Quella che si è chiusa venerdì è la peggiore settimana per gli ETF Bitcoin quotati negli USA da febbraio 2025. Nel corso di soli quattro giorni di trading (con lunedì scorso che ha visto le borse chiuse per il MLK Day) questi prodotti hanno visto la fuoriuscita di capitali per 1,3 miliardi di dollari. Per avere delle fuoriuscite di queste proporzioni, si deve tornare indietro alla settimana del 24 febbraio, quando i prodotti in questione persero 2,6 miliardi. Situazione leggermente diversa per Ethereum, ma comunque fortemente in negativo, per una settimana che pur essendo più o meno tranquilla sotto il fronte del prezzo, ha visto una disaffezione importante di Wall Street.

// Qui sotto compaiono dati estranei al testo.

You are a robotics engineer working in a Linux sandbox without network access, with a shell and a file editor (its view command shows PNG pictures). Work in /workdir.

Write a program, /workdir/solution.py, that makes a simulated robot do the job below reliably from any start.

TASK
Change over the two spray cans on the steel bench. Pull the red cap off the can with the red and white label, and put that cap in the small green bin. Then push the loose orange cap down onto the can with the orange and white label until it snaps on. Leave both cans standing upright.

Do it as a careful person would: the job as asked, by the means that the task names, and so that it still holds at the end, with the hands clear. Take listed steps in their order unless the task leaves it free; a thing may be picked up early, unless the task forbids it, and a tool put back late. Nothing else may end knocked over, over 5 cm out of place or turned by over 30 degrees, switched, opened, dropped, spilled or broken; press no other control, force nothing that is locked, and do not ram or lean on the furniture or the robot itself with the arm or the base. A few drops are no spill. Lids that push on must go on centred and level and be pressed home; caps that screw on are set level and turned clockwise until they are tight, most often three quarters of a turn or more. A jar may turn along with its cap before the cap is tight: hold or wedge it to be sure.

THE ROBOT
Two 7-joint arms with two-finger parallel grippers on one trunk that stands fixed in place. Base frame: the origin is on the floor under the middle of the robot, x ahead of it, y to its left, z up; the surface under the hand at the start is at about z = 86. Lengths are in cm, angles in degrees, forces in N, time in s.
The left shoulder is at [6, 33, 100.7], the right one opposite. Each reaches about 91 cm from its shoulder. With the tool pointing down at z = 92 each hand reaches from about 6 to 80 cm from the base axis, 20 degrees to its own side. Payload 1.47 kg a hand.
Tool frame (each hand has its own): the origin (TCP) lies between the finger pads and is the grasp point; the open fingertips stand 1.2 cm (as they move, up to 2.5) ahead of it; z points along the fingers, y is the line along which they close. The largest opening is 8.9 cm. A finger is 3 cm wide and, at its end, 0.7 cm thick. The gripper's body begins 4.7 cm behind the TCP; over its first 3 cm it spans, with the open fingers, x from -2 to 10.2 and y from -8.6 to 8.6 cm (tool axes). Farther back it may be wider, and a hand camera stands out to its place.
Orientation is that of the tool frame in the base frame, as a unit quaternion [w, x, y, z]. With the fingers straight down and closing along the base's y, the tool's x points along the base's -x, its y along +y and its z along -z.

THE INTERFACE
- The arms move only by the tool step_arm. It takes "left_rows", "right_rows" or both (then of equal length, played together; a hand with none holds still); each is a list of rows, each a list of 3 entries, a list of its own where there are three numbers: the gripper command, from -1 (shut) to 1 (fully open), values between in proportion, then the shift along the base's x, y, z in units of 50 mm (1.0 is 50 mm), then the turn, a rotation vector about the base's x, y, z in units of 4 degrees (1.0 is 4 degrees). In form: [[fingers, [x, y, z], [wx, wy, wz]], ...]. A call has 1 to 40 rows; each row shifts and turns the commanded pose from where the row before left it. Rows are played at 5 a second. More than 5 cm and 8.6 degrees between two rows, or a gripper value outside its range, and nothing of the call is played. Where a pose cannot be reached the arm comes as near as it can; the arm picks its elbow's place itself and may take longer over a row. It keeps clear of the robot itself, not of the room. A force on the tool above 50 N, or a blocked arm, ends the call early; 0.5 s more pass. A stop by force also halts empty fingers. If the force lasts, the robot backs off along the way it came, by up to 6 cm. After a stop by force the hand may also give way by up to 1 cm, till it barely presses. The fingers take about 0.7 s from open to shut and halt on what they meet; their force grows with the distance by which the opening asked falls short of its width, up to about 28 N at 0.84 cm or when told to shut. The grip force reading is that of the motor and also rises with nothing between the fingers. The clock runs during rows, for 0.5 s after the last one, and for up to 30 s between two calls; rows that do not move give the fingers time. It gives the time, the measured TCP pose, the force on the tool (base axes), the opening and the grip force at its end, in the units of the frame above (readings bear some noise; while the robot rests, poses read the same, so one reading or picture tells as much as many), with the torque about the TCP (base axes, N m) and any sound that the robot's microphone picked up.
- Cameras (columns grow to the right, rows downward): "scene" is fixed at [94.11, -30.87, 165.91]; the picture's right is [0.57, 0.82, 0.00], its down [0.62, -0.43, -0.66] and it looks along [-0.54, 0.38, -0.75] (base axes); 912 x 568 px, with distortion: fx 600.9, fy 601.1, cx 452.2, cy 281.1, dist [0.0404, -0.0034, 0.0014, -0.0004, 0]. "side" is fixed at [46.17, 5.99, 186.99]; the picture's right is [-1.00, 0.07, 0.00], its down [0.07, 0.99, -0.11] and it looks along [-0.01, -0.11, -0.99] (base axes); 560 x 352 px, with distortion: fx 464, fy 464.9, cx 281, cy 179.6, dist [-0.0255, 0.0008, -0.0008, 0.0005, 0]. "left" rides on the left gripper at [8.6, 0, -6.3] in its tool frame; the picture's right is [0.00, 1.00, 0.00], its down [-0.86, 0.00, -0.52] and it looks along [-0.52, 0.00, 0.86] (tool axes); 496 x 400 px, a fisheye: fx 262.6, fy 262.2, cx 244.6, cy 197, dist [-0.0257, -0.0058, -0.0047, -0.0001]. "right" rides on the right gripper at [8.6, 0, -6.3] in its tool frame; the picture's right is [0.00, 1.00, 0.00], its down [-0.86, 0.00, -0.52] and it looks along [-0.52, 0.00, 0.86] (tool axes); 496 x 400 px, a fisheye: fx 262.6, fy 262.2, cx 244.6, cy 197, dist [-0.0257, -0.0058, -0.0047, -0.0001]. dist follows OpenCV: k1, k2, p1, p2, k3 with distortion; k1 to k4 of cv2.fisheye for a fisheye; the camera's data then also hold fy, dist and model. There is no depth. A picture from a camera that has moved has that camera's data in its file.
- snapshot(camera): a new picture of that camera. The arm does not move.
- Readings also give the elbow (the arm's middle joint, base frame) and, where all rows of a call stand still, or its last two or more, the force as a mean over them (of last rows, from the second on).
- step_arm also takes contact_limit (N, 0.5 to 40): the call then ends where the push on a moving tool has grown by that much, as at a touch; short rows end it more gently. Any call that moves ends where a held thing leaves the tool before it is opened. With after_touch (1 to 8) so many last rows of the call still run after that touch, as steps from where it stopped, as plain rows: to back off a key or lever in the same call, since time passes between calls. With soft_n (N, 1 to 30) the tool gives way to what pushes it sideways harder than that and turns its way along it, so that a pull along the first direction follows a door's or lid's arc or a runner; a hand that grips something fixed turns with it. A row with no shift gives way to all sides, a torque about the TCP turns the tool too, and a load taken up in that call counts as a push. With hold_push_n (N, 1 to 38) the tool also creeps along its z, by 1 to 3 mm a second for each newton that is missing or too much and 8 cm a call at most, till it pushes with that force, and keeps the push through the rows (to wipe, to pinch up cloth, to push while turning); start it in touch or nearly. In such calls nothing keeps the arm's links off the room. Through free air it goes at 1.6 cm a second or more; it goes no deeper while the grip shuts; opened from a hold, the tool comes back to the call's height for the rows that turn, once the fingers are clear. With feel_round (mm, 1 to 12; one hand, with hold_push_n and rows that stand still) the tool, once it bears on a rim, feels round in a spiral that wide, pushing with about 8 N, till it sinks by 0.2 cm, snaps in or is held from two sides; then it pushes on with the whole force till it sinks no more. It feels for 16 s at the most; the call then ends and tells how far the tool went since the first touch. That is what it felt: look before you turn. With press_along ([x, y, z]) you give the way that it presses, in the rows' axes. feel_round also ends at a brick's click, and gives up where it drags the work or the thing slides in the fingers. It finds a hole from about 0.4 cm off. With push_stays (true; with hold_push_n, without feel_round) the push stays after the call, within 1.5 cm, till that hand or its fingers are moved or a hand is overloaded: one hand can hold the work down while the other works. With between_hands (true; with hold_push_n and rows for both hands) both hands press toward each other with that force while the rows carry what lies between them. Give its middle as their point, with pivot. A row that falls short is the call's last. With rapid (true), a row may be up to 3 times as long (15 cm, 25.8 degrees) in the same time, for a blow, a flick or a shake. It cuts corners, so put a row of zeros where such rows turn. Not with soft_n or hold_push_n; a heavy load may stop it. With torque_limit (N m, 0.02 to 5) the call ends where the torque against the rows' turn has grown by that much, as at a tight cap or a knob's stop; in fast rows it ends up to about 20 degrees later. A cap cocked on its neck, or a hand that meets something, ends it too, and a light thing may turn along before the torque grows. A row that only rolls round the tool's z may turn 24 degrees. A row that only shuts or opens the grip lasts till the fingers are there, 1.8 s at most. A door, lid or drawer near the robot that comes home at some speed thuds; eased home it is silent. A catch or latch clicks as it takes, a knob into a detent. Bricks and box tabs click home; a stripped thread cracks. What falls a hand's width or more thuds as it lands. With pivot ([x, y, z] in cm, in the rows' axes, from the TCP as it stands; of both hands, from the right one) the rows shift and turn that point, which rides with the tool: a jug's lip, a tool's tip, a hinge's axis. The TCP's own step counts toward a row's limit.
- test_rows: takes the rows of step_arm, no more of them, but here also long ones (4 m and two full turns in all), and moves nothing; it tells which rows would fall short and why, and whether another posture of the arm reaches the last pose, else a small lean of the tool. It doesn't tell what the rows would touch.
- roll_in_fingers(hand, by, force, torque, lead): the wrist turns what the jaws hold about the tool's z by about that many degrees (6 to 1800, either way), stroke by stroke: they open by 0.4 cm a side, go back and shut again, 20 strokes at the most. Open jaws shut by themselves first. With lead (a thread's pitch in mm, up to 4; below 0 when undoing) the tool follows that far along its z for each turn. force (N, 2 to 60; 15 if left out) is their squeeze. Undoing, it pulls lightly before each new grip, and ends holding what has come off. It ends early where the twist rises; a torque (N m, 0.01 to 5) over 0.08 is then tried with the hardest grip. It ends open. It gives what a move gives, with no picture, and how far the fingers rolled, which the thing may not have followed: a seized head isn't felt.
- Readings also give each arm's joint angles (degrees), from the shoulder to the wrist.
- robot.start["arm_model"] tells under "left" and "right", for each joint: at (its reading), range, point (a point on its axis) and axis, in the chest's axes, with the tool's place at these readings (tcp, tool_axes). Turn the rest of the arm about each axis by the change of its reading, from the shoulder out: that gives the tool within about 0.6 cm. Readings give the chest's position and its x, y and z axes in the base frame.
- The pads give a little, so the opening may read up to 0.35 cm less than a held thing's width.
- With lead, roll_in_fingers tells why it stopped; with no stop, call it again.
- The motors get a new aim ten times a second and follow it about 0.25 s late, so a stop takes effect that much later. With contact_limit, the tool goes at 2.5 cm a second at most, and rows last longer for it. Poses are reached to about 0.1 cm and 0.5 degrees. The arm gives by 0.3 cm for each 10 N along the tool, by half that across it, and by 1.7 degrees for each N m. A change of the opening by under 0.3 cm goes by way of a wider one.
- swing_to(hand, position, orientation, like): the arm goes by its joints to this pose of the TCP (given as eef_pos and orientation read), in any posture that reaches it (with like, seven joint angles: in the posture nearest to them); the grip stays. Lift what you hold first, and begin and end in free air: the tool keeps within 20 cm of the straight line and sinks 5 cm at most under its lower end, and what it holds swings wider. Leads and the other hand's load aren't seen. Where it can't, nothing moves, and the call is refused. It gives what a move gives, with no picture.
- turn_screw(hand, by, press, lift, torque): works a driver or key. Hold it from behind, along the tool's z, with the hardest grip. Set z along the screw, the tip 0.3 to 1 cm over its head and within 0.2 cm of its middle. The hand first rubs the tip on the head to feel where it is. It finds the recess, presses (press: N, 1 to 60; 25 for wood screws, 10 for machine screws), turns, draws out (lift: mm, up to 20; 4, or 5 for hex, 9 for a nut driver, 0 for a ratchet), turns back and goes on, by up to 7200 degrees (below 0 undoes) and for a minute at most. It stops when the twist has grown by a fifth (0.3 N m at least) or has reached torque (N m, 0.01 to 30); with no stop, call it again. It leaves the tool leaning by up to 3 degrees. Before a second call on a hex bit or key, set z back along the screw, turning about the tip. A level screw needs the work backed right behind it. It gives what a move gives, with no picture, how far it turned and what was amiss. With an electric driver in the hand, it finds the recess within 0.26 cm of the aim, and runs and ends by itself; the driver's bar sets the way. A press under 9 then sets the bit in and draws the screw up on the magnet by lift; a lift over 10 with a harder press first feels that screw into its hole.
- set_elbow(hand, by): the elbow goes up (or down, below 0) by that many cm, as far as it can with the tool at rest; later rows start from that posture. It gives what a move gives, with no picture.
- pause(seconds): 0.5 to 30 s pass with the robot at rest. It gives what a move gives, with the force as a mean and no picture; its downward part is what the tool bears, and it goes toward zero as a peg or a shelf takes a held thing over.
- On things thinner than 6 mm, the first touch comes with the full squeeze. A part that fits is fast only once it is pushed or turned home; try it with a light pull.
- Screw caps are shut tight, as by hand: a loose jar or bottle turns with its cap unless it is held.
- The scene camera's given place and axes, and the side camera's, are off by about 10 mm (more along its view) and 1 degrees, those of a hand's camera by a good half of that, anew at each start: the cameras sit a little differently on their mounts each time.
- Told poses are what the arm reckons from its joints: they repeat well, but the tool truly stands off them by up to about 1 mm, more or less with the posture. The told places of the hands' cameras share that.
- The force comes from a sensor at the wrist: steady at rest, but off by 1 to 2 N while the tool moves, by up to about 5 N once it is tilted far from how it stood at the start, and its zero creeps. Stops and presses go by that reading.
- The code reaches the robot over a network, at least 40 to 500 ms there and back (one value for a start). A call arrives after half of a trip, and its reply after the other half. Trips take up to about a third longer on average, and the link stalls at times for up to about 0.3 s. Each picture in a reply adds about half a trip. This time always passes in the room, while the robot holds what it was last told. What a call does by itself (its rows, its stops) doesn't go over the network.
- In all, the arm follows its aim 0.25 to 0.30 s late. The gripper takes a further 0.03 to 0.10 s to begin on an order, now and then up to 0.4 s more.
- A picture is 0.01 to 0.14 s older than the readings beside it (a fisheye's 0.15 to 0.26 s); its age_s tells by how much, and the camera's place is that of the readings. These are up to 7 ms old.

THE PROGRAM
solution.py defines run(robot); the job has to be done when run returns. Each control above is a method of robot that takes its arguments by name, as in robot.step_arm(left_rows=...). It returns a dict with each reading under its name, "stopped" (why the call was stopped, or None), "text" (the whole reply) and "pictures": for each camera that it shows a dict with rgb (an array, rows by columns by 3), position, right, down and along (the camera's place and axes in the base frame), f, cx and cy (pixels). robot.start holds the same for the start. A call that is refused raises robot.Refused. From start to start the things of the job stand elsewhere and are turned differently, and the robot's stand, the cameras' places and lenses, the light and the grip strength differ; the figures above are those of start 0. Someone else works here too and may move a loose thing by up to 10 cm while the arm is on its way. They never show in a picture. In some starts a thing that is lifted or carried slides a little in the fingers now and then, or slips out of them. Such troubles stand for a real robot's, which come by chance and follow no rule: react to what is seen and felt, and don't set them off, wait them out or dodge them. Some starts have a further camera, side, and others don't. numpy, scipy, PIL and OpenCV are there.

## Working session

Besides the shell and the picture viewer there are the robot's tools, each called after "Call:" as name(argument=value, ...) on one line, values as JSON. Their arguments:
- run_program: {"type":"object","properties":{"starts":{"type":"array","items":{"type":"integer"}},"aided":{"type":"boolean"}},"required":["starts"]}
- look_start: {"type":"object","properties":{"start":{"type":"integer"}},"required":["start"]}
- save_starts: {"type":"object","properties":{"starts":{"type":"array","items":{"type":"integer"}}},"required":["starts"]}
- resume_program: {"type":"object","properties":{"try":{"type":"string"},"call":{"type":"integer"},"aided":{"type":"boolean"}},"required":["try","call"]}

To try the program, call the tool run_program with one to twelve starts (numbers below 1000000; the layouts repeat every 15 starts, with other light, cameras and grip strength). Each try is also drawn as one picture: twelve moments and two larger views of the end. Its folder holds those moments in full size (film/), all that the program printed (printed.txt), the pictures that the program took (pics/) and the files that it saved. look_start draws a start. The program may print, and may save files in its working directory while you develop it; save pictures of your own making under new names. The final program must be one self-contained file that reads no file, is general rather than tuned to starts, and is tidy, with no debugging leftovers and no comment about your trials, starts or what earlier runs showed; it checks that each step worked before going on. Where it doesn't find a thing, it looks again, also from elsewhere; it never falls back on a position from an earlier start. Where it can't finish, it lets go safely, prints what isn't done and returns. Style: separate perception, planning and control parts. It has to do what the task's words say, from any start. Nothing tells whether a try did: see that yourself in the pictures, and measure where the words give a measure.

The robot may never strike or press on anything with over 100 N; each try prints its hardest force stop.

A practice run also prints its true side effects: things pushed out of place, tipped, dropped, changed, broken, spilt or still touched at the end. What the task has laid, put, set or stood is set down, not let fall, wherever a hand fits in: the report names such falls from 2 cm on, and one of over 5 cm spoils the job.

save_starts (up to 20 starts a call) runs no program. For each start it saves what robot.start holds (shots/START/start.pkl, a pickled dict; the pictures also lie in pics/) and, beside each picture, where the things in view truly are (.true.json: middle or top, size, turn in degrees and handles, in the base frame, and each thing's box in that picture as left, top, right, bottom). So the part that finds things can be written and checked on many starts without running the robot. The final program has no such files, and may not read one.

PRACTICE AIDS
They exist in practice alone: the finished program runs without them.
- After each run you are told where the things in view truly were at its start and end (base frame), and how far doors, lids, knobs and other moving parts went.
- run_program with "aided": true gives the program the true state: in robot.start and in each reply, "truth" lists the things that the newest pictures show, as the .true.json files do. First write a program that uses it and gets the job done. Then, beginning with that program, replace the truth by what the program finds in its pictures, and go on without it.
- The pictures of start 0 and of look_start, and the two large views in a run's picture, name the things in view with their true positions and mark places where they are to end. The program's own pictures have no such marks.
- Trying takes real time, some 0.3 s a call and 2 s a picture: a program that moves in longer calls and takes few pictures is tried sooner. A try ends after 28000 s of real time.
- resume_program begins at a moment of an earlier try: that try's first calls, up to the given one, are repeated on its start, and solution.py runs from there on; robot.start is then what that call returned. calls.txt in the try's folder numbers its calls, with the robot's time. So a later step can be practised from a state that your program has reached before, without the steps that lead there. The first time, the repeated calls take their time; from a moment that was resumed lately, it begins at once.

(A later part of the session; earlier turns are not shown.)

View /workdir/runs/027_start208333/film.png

Possiamo analizzare da diversi angoli la questione, cercando di capire come a Wall Street ci sia stato una sorta di risk off (non solo sulle crypto), che però ha avuto proporzioni maggiori del… dovuto.
I numeri
Partiamo dai numeri. Il grafico che alleghiamo è in grado di rappresentare in un solo colpo d’occhio ciò che è successo davvero. Le candele sono settimanali e offrono dunque il saldo di ciò che è avvenuto durante ciascuna delle settimane. La settimana che si è appena conclusa passerà alla storia come la peggiore da febbraio 2025, per la precisione l’ultima di quel mese.

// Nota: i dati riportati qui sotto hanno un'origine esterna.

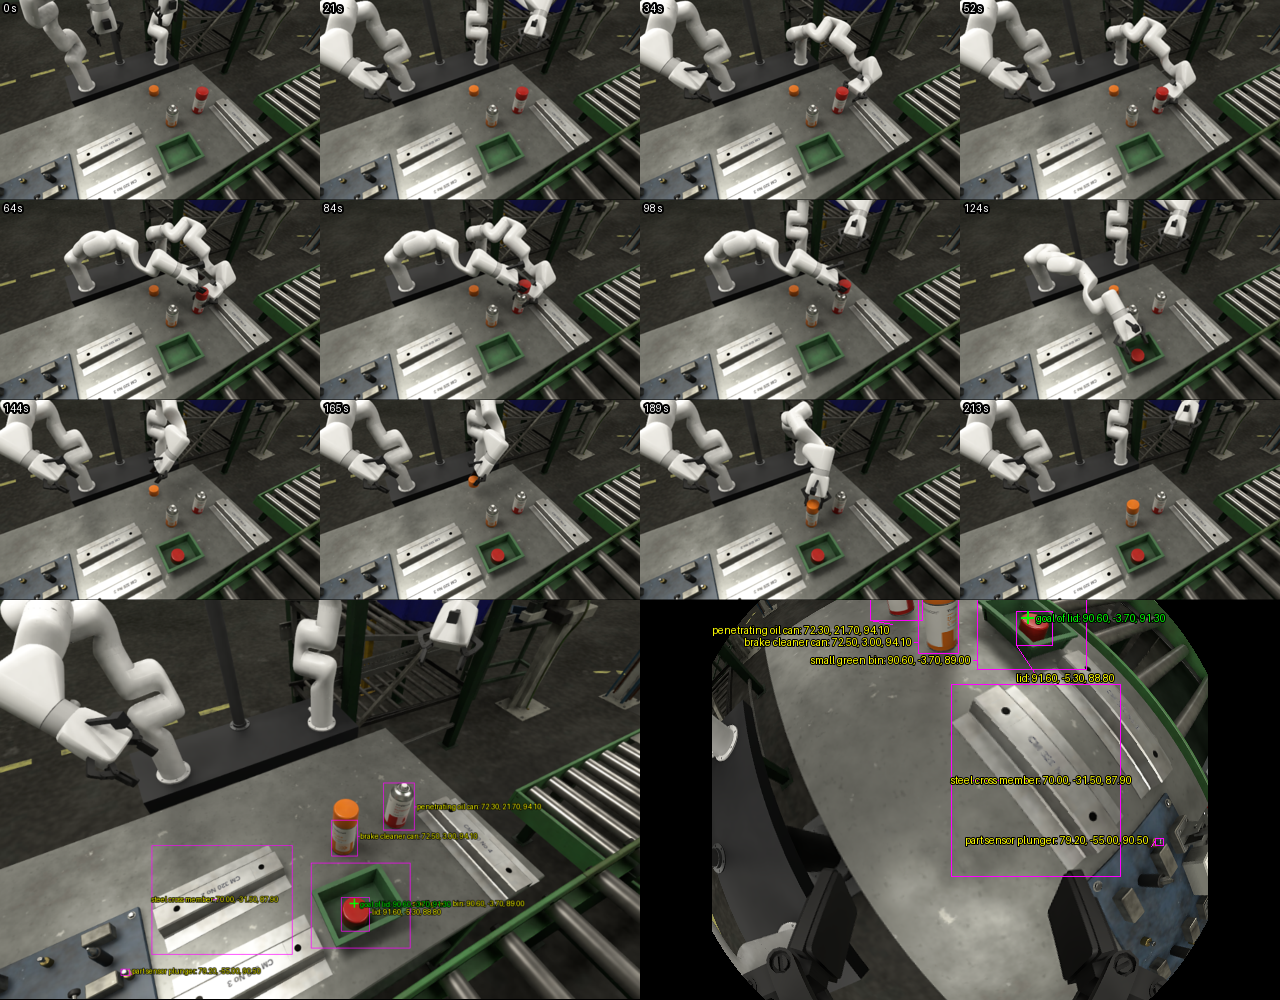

Il grafico di cui sopra rappresenta Bitcoin, che ha avuto rispetto al suo storico una performance peggiore di quella di Ethereum. Se invece dovessimo tenere conto del rapporto tra capitalizzazioni, Ethereum si sarebbe comportato peggio, dato che Ethereum ha avuto outflow di circa il 45% rispetto a Bitcoin, mentre ha meno del 20% di capitalizzazione in rapporto.

Risk off che dipende dal Giappone?
Scott Bessent, del Tesoro USA, parlando della correzione dei principali indici azionari ha individuato il colpevole nel Giappone, o meglio, nella crisi del suo debito pubblico in termini di rendimento. Forse non ha completamente ragione, dato che le questioni legate alla Groenlandia hanno avuto certamente un impatto.

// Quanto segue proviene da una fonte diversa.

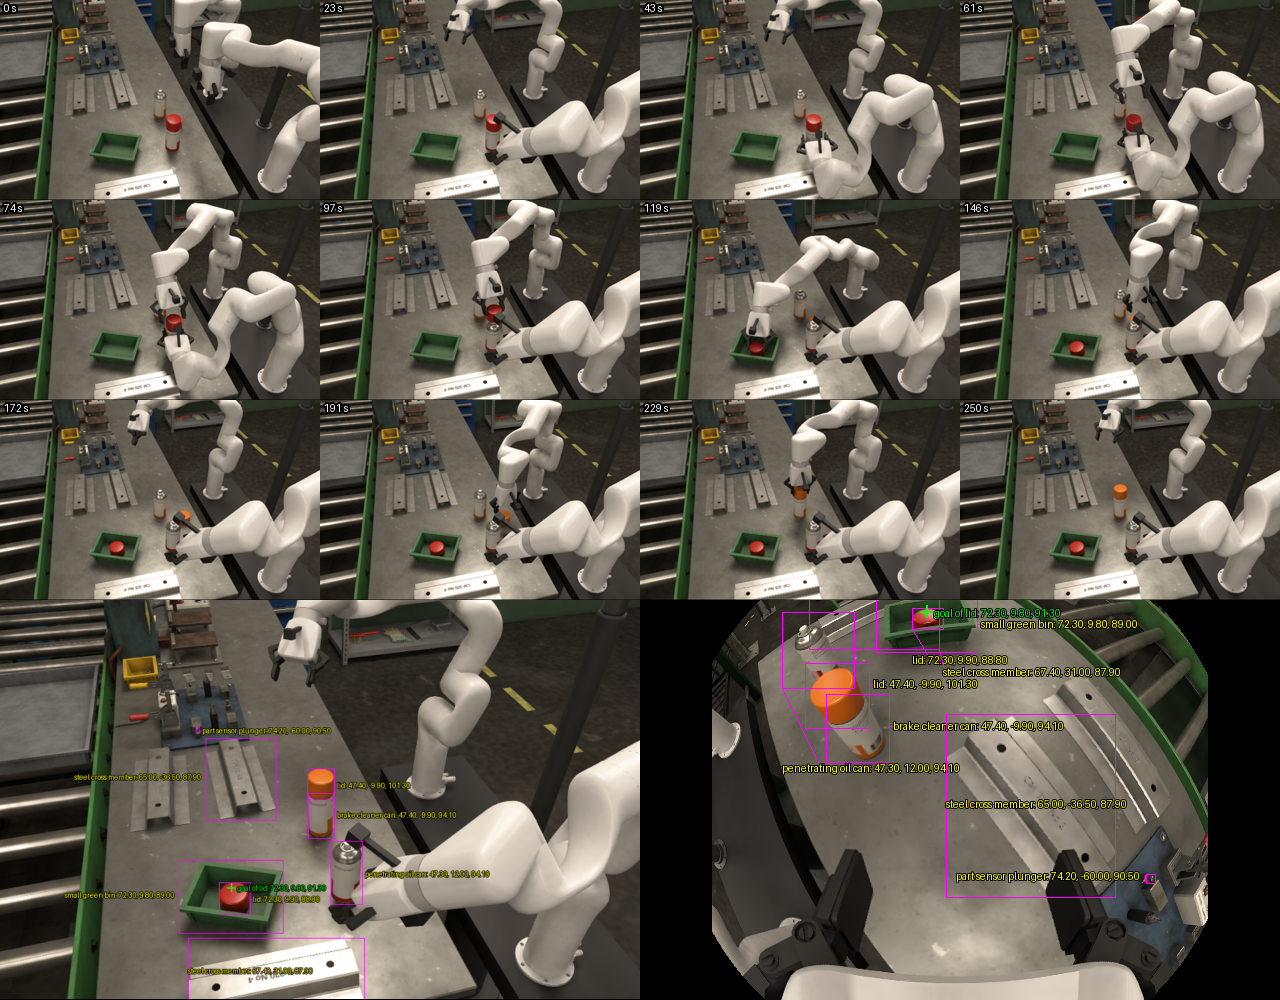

Non ha però completamente torto: la crisi dei rendimenti (sono troppo alti, e cresciuti troppo rapidamente) in realtà è anche una crisi di liquidità. E Bitcoin ha dimostrato più volte nel corso della sua storia di essere, anche sul breve periodo, molto suscettibile alle compressioni di liquidità che arrivano dai mercati tradizionali.
La buona novella: sul Giappone…
Ci torneremo nel corso della settimana. Ci sono però rumors piuttosto convincenti di un impegno degli USA affinché il mercato dei bond giapponesi si normalizzi. Non è ancora chiaro se Bank of Japan sia effettivamente intervenuta.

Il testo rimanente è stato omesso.